Joaquim Barbosa: herói de um povo triste porque necessita de heróis

Querem a prova de que o presidente do Supremo Tribunal Federal – STF fala verdades? A indignação que desperta no meio político. Sua excelência é um exemplo de superação das dificuldades, oriundo de berço humilde, tendo vencido na vida exclusivamente pelo estudo, pela inteligência, pelo mérito, enfim. E tal característica desperta a ira dos que se locupletam no poder público, dos que se tornam miliardários tendo como único talento o dom de iludir, de dissimular, de enganar a plebe rude.

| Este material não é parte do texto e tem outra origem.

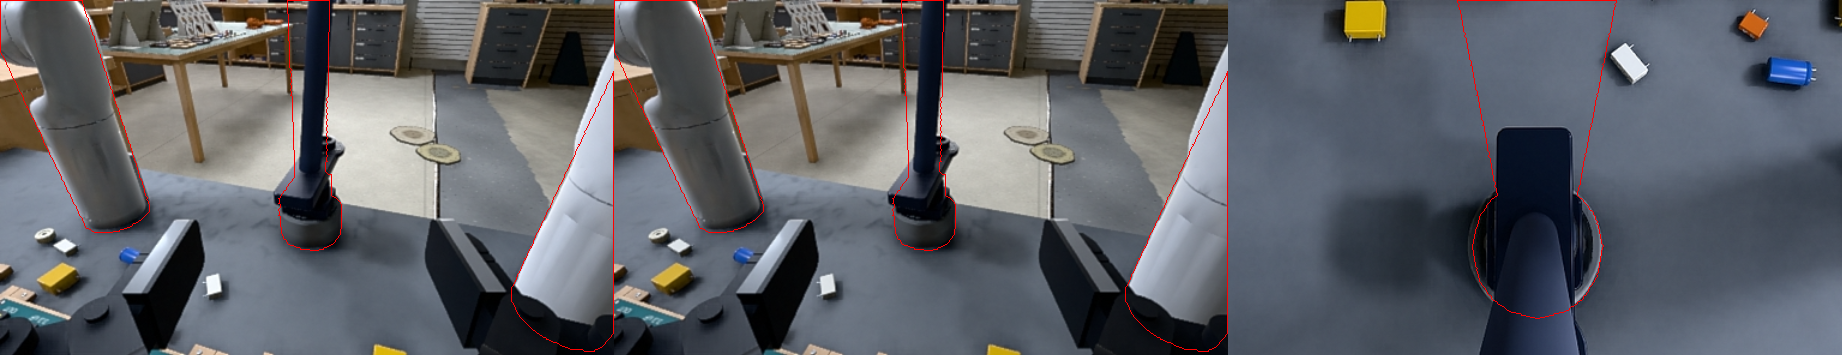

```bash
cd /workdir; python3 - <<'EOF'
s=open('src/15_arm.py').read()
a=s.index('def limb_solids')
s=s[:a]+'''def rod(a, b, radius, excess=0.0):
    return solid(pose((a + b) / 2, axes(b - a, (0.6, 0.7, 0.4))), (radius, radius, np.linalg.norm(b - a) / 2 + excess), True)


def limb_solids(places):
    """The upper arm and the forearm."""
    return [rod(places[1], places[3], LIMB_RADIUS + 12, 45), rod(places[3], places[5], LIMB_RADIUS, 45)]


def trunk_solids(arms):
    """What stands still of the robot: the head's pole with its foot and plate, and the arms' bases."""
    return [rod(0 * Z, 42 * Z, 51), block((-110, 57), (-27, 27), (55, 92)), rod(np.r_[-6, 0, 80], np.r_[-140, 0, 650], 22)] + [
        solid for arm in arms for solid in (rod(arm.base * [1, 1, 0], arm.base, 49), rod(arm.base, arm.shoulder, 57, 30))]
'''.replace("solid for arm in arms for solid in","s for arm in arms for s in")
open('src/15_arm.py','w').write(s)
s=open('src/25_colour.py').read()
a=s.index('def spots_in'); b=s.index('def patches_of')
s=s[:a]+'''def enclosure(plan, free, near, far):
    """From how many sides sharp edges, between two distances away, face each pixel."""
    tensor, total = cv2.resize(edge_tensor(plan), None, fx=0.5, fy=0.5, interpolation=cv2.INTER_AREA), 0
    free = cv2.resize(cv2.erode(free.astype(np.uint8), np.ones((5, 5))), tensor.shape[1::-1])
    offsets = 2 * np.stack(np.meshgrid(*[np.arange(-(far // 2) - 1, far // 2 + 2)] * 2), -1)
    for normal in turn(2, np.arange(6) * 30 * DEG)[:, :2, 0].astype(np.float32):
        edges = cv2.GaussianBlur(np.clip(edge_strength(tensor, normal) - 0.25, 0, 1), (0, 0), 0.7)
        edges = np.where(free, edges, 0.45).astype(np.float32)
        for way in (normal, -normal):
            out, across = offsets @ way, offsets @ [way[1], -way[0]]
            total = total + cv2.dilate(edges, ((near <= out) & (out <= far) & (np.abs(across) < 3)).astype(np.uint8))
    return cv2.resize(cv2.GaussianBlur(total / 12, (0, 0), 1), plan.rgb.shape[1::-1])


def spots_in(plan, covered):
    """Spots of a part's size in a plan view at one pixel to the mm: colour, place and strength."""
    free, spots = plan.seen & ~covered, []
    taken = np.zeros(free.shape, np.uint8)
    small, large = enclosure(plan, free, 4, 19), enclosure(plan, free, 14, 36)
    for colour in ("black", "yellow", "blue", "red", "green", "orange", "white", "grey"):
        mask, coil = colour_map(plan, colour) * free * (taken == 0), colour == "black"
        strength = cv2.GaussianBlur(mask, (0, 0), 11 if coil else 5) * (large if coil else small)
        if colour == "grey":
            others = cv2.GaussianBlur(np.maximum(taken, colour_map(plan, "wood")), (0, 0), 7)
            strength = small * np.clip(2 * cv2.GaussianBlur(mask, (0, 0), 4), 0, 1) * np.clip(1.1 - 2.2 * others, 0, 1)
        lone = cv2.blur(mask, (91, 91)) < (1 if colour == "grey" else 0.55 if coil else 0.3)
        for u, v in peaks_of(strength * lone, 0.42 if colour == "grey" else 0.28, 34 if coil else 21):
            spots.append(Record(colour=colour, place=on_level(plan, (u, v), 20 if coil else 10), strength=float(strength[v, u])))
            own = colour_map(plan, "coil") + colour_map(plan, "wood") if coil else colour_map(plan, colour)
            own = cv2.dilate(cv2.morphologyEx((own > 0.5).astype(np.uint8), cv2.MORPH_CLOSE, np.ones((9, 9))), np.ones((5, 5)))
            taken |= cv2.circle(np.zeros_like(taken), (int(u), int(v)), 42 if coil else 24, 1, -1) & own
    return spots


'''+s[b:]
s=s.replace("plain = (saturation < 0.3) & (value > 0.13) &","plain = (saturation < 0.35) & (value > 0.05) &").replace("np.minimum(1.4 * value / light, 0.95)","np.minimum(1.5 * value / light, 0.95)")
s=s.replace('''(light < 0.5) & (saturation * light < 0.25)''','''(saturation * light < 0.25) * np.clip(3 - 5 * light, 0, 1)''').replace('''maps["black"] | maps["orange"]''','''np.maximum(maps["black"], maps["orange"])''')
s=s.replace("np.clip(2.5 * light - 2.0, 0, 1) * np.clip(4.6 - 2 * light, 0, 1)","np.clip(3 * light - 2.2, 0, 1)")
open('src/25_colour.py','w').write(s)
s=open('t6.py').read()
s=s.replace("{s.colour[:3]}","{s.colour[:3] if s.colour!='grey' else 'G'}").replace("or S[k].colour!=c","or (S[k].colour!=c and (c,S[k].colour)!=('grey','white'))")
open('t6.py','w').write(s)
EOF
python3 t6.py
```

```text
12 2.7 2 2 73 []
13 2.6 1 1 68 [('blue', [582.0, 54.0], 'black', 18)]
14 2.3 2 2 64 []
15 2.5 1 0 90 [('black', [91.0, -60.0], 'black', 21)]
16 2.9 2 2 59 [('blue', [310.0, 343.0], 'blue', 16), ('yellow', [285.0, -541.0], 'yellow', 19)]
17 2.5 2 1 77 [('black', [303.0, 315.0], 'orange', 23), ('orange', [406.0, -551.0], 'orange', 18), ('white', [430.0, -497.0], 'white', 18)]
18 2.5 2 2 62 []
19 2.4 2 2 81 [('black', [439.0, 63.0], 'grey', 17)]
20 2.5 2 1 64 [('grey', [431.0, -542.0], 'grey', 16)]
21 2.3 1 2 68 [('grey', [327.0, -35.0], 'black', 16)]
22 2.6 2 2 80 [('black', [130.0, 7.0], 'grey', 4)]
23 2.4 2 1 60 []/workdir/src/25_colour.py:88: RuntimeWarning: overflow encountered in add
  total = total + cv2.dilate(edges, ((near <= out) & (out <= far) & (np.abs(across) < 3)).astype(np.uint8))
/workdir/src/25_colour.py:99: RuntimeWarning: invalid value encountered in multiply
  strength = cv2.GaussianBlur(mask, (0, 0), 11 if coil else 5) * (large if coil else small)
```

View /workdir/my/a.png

O nobre jurisconsulto e seu martelinho causou algumas dores lancinantes em mensaleiros, em transportadores de dólares no interior sórdido de cuecas, em finórios ladravazes que fazem da vida pública um portentoso balcão de negócios, nos que querem transformar os exemplares da Constituição Federal em papel higiênico, nos relutantes em aceitar que, em vez dos gabinetes suntuosos da Ilha da Fantasia, lugar de ladrão é na cadeia!
O ministro disse, certa feita, que os partidos são de mentirinha, não há consistência ideológica e programática, segundo ele, até mesmo por falta de interesse dos próprios dirigentes. “Querem o poder pelo poder”, disparou. Ah, pra quê! As hienas fizeram um barulho ensurdecedor. E como a pessoa que tem cecê, mau hálito, chulé não percebe a própria catinga que emana de si mesma, as hienas, bichos vorazes e carniceiros, não sentem o fedor da putrefação que exala de sua natureza necrófaga.

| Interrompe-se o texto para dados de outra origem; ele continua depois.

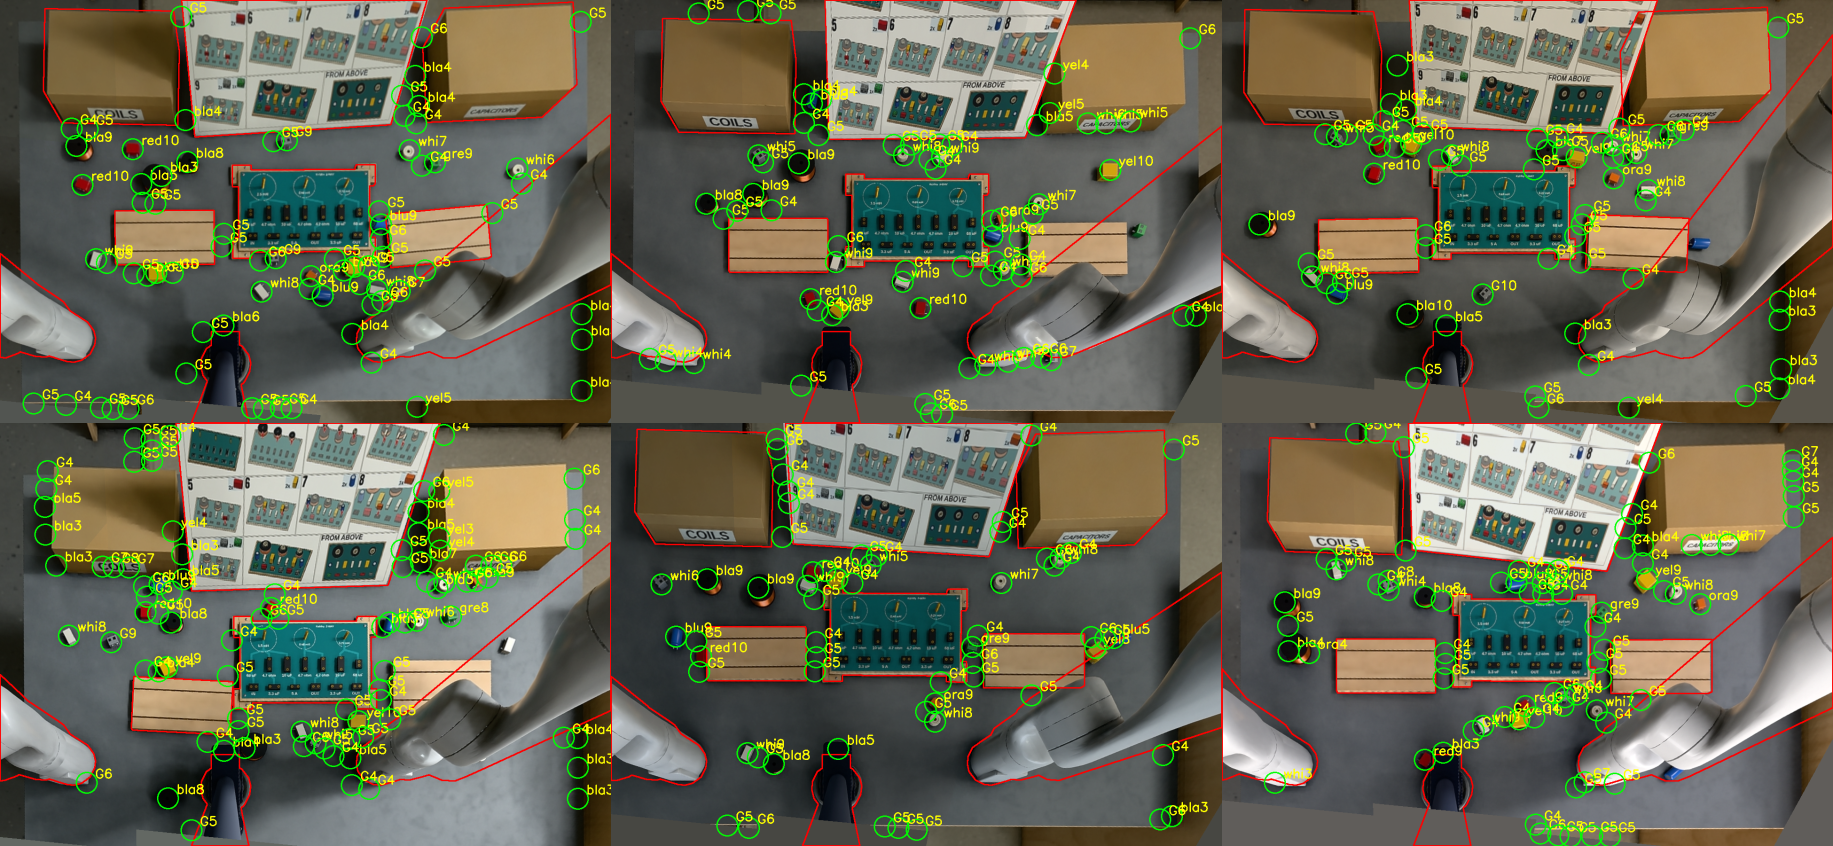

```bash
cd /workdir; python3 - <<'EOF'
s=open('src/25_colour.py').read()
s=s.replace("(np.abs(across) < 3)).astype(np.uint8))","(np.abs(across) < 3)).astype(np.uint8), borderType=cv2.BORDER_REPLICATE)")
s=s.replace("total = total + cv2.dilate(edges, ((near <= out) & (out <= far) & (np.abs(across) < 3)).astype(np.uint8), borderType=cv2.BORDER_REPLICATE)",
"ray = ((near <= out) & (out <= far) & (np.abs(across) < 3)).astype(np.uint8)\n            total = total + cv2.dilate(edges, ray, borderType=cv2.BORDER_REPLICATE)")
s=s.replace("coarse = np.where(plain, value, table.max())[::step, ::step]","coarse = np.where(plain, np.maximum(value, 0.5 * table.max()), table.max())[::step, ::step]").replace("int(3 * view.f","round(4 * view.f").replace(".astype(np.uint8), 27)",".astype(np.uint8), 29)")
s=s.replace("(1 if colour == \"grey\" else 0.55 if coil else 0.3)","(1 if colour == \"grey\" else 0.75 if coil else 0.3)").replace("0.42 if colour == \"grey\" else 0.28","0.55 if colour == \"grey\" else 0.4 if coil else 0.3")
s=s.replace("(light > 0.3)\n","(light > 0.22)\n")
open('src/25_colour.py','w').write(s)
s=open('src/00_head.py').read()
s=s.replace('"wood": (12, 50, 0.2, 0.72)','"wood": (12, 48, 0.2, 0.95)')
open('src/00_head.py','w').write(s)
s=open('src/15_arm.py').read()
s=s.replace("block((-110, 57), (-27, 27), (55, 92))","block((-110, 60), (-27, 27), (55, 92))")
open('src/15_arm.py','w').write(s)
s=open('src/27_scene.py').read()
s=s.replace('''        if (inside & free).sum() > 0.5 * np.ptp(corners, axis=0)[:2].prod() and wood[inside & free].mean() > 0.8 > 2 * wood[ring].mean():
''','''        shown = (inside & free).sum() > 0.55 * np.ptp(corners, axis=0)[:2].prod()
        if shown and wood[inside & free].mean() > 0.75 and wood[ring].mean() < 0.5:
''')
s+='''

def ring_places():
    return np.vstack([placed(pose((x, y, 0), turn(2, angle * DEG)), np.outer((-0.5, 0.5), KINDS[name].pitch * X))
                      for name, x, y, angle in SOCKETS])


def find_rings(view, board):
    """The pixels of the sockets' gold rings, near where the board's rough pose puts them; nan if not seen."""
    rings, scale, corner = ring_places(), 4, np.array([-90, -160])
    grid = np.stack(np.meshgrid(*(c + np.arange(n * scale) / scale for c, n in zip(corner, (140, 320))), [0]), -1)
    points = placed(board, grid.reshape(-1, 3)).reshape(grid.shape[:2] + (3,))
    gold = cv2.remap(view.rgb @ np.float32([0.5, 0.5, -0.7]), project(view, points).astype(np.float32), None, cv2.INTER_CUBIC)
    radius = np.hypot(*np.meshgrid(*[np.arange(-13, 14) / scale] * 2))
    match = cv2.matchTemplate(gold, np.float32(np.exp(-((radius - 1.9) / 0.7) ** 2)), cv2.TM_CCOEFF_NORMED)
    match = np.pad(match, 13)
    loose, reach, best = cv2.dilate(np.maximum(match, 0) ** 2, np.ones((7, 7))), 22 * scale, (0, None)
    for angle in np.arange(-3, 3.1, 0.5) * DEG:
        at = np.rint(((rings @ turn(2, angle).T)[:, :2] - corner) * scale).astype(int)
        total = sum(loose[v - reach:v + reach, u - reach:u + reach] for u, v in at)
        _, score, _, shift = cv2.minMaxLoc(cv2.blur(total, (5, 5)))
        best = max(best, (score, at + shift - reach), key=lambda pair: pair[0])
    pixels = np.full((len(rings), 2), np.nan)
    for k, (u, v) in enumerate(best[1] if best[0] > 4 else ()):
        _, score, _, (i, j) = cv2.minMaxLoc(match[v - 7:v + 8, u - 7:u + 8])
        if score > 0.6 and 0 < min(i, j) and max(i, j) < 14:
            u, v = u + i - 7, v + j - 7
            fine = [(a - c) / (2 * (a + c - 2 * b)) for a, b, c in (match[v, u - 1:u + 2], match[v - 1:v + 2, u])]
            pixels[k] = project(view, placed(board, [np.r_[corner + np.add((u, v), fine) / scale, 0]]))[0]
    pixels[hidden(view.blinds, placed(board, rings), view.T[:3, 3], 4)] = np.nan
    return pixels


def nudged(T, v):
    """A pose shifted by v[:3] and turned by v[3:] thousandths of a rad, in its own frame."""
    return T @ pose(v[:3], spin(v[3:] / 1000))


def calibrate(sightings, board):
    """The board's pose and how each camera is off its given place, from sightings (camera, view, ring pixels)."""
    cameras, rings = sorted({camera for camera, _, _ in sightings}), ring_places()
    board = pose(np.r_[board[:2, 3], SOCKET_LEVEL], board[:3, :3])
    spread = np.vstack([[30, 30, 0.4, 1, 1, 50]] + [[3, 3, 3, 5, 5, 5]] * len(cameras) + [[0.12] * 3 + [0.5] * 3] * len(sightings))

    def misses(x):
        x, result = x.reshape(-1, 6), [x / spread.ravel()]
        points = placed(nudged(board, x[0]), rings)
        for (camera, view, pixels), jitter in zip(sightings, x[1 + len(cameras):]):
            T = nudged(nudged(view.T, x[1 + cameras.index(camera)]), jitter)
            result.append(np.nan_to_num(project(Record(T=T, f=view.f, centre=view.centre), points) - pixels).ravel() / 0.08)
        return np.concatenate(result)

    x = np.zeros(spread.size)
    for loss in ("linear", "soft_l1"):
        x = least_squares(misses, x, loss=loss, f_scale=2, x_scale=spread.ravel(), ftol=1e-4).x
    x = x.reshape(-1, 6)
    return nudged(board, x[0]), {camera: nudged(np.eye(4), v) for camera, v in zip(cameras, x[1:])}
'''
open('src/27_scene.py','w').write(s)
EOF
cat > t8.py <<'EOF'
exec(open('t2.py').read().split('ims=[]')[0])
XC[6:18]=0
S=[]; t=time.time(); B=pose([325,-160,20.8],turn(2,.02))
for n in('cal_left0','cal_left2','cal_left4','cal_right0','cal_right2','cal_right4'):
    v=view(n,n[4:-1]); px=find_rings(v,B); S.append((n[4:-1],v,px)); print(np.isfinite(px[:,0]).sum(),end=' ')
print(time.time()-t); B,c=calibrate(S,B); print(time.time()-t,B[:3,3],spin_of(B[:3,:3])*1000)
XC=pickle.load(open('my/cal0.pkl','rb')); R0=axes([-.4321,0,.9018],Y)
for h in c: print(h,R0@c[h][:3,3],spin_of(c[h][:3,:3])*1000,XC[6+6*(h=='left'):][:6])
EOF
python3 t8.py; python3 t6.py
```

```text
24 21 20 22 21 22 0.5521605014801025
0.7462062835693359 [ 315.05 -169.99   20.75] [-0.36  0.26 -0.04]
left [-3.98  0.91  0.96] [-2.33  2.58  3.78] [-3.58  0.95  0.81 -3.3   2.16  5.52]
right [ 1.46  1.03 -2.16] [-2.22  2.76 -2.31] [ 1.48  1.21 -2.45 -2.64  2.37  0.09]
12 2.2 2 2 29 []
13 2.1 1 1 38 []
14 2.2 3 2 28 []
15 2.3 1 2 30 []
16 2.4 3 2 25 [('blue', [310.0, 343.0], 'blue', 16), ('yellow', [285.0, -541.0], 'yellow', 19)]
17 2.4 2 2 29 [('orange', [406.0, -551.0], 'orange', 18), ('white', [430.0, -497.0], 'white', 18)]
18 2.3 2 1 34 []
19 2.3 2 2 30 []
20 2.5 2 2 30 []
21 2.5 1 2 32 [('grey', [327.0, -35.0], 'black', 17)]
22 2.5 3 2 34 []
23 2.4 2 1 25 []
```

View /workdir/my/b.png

Mas pelo menos as hienas irracionais são o que são, não escondem sua natureza predatória, ao passo que as racionais se encafurnam na empáfia, na demagogia, fingindo a seriedade e lhaneza de um monge franciscano. Os políticos componentes da nobre ala das exceções — que felizmente existem e mantêm ligado o fio de esperança — deviam se solidarizar com o ministro e virem a público para dizerem, em alto e bom som: “ele está certo; temos de mudar urgentemente essa balbúrdia em que se transformou o sistema político brasileiro.”

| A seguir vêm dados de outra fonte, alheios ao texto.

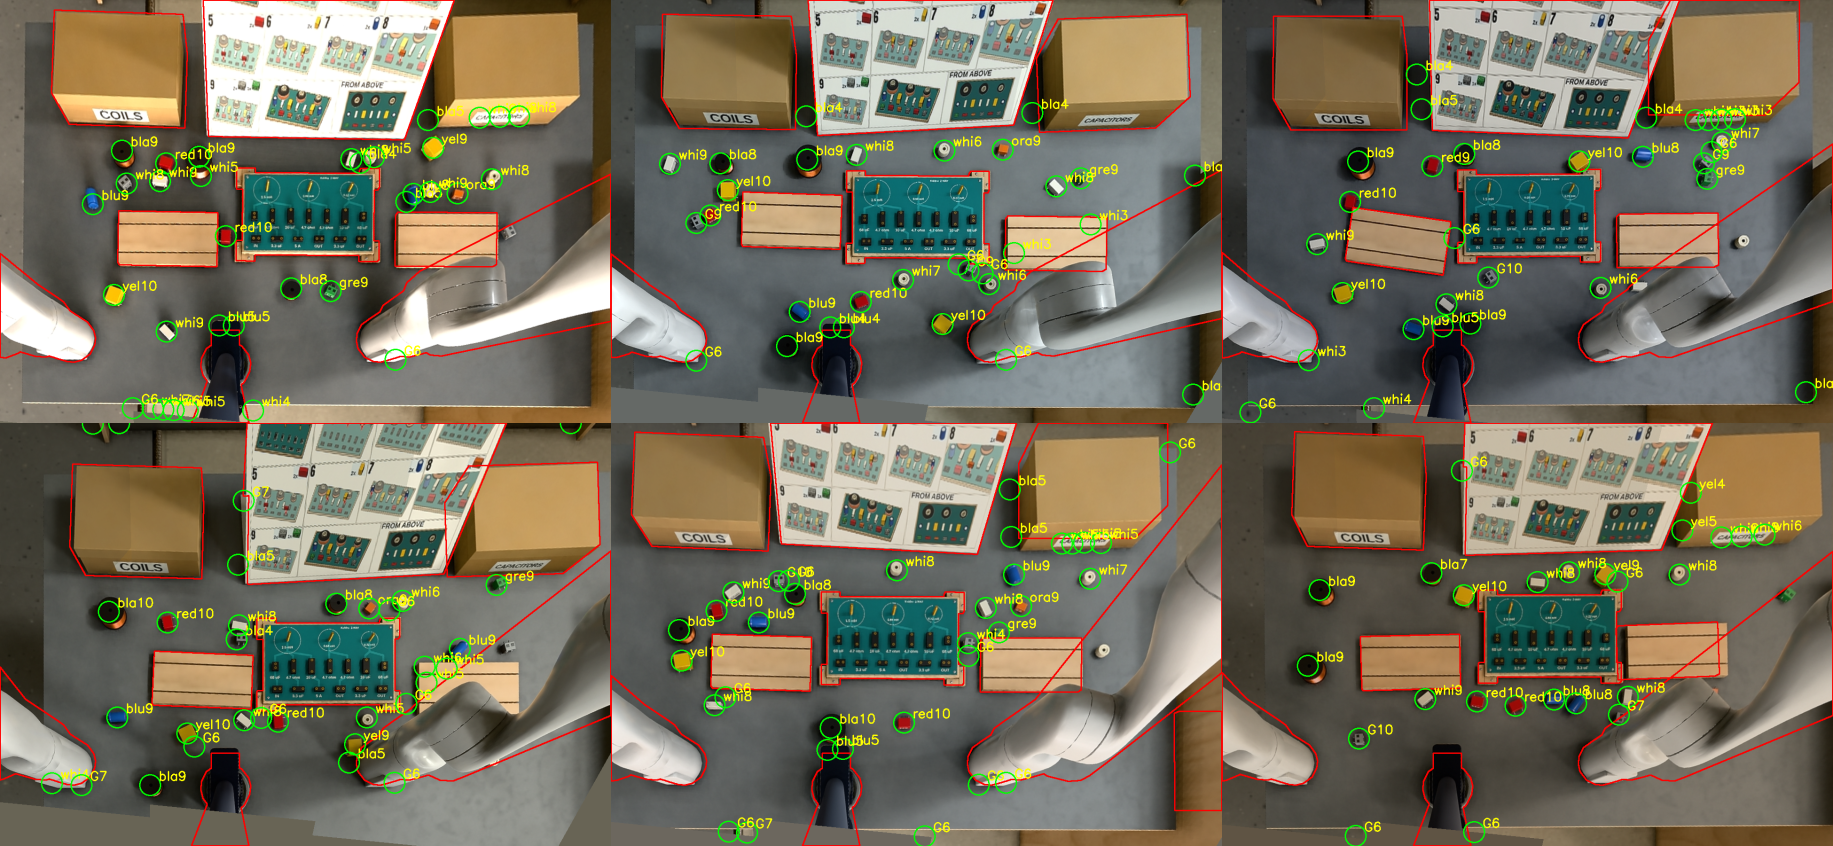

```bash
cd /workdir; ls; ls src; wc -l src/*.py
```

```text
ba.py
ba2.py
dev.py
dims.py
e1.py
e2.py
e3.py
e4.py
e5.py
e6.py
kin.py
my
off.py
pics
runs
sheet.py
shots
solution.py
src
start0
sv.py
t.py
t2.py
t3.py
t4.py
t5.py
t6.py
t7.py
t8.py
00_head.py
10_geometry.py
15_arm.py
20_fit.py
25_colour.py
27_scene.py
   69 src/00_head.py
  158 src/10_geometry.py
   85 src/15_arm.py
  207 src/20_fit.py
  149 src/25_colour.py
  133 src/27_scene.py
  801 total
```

Qual ou quê. O silêncio dos bons foi mais barulhento que a balbúrdia dos maus. Aposentando-se precocemente, para uns em razão do sério problema de coluna que o atormenta; para outros, devido a ameaças contra a sua vida e a de seus familiares, ou por ambos os motivos, poucas vozes políticas lamentaram com o vigor da sinceridade desfalque tão insidioso no Poder Judiciário brasileiro.
Triste o povo que precisa de heróis, dizia o dramaturgo Berthold Brecht. E o que dizer quando um dos raros heróis se vê obrigado a botar prematuramente a toga no cabide?